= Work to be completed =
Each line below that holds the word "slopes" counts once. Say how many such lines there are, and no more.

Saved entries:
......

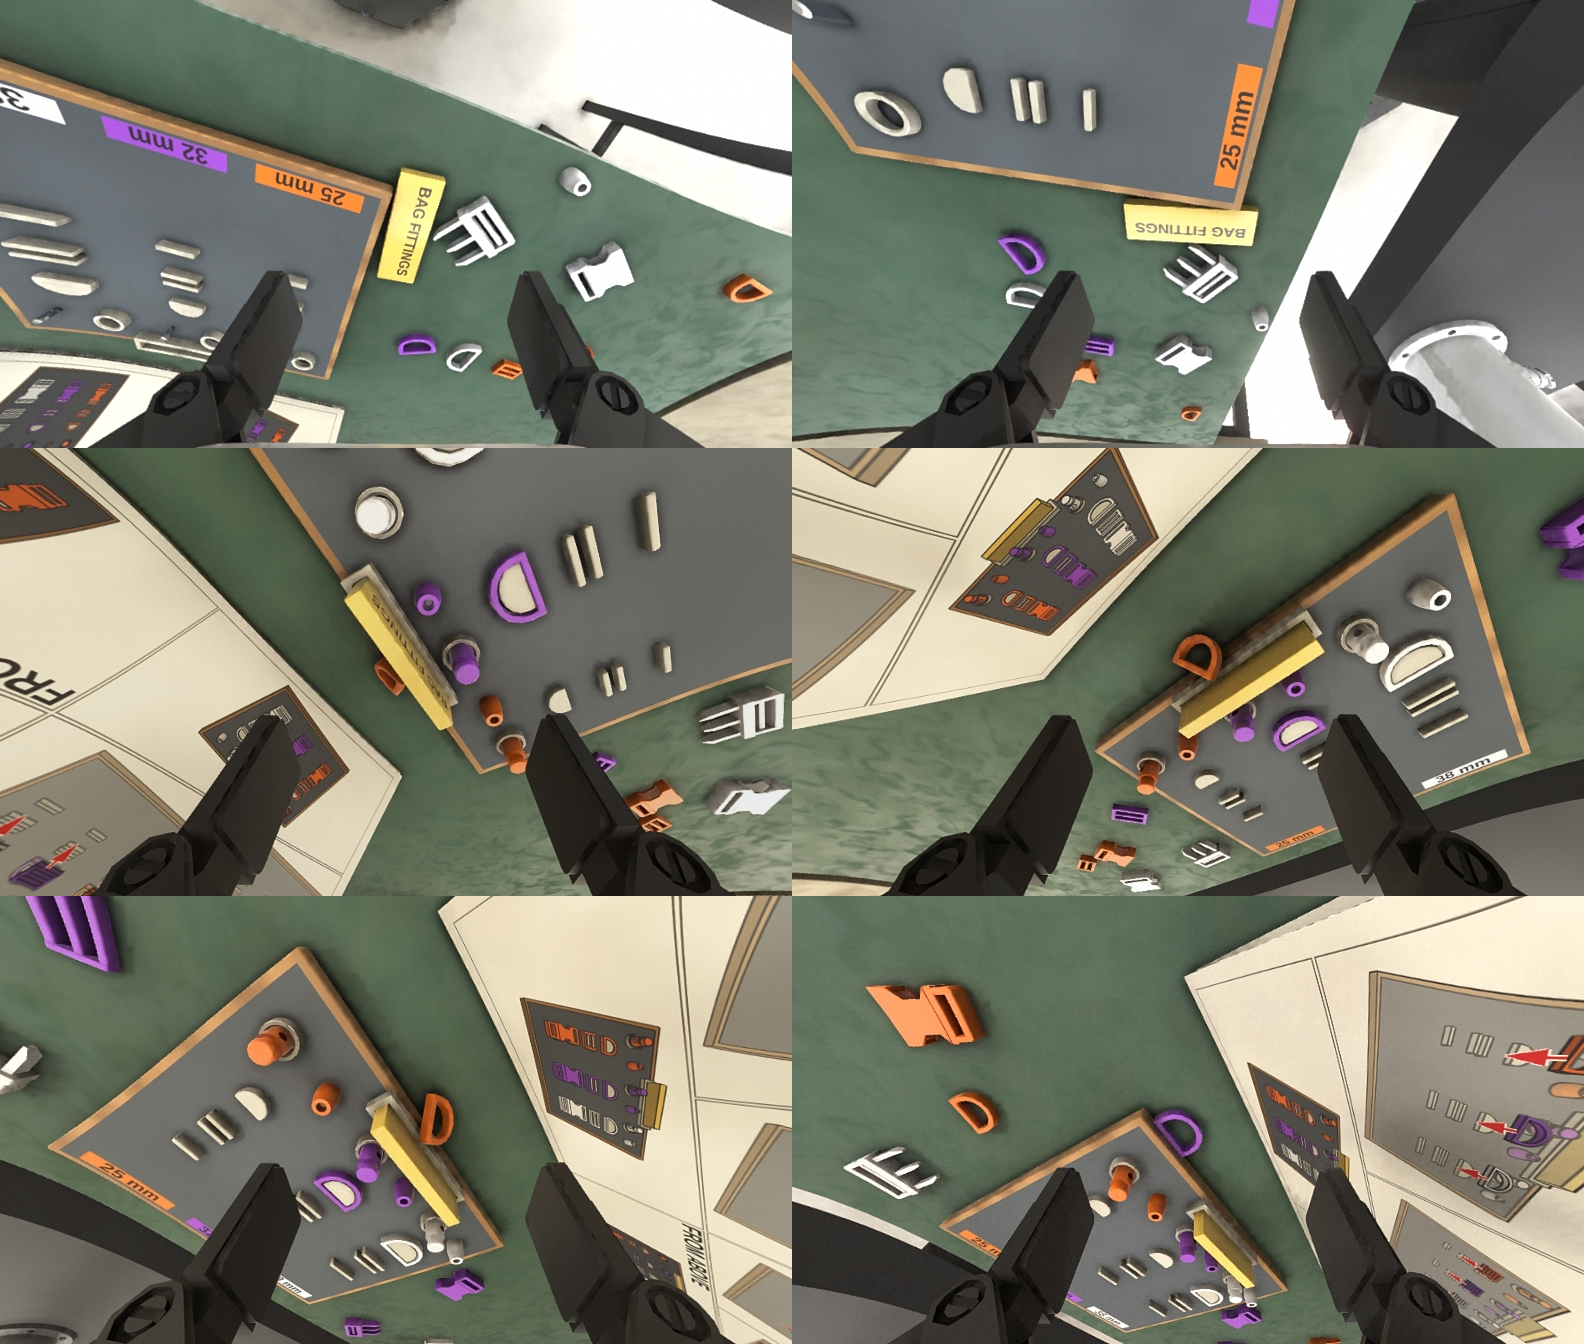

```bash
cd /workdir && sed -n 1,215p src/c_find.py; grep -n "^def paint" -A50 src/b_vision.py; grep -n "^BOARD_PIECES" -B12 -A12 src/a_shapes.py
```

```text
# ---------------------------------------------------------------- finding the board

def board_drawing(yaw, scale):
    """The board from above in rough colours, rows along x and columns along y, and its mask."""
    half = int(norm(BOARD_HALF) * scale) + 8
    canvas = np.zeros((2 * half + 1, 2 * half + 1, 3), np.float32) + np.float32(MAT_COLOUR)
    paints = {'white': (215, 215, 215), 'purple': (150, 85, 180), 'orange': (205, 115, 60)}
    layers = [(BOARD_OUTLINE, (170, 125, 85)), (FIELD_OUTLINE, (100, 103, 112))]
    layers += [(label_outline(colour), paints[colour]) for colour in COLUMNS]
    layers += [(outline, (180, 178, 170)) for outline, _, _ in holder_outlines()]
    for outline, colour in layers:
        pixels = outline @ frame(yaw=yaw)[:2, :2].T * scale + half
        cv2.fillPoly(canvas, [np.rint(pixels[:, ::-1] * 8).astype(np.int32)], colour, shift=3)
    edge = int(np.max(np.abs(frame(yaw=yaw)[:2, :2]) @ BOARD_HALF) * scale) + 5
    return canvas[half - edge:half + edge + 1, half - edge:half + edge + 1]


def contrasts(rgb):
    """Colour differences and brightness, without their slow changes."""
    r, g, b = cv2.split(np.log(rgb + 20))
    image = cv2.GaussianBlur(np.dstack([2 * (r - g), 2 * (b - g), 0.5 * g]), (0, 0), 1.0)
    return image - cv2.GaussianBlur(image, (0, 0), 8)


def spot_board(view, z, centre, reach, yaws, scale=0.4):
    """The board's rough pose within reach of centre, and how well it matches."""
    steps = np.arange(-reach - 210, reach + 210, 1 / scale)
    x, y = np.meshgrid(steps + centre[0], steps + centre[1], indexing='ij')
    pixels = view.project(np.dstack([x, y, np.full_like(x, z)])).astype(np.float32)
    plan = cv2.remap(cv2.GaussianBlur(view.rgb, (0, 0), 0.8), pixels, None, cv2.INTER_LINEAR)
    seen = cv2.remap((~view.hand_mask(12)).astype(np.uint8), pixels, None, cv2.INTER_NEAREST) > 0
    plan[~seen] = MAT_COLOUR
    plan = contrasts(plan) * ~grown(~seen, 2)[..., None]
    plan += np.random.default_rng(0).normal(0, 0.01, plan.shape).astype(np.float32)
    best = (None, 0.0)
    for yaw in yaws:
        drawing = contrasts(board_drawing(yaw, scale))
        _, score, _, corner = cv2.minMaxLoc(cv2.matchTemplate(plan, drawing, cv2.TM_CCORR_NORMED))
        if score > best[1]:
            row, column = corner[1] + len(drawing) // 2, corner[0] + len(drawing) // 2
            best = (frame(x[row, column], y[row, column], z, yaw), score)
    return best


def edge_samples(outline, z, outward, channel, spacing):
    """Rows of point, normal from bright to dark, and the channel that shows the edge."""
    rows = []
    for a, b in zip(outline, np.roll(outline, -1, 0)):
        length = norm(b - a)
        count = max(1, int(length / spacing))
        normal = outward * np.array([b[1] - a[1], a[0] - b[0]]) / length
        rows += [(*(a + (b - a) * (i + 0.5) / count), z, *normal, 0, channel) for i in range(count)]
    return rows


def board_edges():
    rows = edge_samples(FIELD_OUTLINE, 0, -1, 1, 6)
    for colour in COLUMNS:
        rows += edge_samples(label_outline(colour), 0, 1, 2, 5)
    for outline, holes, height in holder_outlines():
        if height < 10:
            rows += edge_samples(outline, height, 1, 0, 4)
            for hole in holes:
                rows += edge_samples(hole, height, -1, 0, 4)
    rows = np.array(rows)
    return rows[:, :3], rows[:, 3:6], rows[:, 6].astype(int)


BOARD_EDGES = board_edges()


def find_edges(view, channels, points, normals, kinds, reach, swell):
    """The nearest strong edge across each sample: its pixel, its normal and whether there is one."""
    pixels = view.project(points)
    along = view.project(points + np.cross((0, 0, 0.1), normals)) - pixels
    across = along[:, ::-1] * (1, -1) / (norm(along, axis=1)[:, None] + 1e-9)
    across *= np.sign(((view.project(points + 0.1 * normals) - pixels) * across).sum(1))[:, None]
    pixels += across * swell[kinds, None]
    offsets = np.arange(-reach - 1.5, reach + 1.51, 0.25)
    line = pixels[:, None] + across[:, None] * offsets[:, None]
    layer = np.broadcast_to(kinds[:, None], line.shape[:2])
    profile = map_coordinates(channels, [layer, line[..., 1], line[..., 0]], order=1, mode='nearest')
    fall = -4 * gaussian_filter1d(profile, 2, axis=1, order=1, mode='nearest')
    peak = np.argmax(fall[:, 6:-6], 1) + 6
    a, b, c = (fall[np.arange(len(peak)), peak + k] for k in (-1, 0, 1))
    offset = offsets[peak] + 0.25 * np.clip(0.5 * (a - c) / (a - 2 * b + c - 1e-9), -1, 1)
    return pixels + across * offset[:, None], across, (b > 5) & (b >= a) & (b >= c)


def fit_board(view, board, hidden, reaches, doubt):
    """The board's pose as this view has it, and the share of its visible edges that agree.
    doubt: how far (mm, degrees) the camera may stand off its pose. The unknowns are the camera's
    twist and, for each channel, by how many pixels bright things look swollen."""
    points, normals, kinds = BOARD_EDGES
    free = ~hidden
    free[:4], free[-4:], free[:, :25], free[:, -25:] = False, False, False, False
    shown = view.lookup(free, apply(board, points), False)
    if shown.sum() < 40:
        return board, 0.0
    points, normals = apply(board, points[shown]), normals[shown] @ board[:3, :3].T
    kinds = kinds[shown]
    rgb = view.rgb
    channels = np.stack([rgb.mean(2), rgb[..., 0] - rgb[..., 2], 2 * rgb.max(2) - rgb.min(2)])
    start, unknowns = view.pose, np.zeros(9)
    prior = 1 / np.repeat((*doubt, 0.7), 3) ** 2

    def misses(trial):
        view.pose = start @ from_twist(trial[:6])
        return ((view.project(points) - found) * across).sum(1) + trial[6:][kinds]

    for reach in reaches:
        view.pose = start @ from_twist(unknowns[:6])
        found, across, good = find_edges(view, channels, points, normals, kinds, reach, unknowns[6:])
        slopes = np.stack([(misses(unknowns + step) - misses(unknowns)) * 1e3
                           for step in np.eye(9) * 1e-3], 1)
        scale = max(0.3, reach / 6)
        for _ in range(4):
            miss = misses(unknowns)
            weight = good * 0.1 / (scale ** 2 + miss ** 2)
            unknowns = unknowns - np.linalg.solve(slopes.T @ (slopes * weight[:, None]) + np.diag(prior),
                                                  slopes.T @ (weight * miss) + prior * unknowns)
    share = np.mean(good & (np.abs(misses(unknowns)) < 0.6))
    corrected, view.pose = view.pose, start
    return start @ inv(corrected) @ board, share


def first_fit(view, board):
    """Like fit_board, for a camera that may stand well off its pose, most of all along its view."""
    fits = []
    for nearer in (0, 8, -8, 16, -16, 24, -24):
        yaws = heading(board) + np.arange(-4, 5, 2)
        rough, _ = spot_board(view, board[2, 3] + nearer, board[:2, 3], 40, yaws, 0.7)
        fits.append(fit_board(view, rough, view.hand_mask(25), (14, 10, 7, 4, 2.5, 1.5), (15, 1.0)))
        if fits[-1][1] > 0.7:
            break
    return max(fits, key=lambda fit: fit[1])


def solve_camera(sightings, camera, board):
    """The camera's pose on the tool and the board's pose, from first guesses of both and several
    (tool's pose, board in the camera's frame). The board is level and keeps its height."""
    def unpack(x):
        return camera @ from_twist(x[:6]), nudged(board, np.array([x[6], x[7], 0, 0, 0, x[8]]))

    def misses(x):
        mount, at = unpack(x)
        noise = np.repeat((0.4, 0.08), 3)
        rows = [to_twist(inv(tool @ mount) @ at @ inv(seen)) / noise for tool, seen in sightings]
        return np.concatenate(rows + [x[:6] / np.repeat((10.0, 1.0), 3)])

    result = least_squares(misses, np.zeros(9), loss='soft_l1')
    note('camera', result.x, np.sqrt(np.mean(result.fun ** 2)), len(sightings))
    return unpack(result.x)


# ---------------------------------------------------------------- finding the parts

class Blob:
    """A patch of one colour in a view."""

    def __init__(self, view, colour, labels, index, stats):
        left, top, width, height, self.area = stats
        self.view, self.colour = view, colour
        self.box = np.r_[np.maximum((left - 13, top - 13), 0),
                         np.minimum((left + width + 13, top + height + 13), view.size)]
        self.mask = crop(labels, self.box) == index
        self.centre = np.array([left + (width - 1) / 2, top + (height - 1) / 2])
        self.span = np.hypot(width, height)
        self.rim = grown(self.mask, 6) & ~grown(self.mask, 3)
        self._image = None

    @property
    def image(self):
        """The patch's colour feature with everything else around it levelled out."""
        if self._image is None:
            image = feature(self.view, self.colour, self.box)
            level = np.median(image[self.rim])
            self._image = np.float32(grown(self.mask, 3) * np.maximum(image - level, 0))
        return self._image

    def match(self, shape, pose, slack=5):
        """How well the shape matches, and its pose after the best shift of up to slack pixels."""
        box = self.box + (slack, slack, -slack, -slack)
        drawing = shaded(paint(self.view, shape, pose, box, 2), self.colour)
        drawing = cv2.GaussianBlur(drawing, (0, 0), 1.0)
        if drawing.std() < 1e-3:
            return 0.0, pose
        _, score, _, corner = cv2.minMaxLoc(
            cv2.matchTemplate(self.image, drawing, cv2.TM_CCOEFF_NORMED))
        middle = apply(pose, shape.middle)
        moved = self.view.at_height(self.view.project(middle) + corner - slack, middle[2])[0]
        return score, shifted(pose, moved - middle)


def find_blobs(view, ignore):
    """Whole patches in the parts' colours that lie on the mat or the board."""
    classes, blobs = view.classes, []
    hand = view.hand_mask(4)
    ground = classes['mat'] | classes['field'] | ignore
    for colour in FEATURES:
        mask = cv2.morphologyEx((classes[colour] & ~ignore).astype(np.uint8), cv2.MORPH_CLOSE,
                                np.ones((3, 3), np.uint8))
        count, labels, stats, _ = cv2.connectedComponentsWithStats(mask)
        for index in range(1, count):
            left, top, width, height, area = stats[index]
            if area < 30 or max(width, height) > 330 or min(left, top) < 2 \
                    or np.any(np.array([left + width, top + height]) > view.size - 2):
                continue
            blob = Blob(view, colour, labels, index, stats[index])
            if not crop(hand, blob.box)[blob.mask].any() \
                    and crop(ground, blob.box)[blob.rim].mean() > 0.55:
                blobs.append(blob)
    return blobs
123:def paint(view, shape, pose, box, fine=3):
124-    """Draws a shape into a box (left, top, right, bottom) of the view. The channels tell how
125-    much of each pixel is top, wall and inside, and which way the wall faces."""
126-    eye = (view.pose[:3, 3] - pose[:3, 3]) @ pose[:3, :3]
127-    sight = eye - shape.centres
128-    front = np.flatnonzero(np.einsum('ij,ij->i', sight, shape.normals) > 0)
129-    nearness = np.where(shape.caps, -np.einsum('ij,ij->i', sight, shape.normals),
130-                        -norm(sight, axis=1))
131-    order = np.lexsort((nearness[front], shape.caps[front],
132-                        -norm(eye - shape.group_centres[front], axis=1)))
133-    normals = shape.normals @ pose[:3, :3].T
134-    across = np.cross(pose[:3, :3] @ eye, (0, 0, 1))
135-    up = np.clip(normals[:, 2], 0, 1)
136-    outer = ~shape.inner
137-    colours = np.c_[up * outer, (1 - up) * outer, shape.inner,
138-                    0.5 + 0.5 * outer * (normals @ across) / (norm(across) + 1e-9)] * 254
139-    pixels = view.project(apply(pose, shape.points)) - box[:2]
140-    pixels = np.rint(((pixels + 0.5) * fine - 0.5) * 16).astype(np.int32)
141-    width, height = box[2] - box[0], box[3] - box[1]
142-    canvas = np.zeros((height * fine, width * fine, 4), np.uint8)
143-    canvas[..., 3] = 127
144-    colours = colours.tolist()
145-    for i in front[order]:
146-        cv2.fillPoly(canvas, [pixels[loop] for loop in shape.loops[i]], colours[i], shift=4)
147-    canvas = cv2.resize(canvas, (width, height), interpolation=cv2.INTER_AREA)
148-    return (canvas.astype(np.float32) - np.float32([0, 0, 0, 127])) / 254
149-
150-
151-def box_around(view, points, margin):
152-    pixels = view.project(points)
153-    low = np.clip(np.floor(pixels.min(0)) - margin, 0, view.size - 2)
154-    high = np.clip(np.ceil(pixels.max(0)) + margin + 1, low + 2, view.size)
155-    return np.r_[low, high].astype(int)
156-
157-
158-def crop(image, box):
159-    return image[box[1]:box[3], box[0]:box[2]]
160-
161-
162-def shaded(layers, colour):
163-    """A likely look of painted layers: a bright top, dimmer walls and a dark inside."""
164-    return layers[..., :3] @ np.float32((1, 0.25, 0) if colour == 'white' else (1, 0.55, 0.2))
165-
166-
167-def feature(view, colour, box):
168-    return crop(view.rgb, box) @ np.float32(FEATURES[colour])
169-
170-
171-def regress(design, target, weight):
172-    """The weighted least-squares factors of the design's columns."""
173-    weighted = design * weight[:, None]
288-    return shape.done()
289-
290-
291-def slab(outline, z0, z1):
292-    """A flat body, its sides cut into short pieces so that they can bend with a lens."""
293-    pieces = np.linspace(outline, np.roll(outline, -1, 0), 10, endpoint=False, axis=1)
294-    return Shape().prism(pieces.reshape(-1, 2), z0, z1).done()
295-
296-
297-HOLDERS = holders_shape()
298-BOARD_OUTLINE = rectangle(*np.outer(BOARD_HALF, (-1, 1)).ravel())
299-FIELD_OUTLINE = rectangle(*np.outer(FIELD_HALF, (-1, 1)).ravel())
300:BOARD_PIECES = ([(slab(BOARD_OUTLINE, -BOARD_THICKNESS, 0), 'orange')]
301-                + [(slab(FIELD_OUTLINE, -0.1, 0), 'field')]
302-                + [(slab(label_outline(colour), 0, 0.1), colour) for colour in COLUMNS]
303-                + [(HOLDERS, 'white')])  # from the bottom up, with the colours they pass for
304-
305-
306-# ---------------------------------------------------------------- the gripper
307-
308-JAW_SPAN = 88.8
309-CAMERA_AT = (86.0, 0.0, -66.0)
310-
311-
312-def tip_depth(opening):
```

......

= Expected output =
3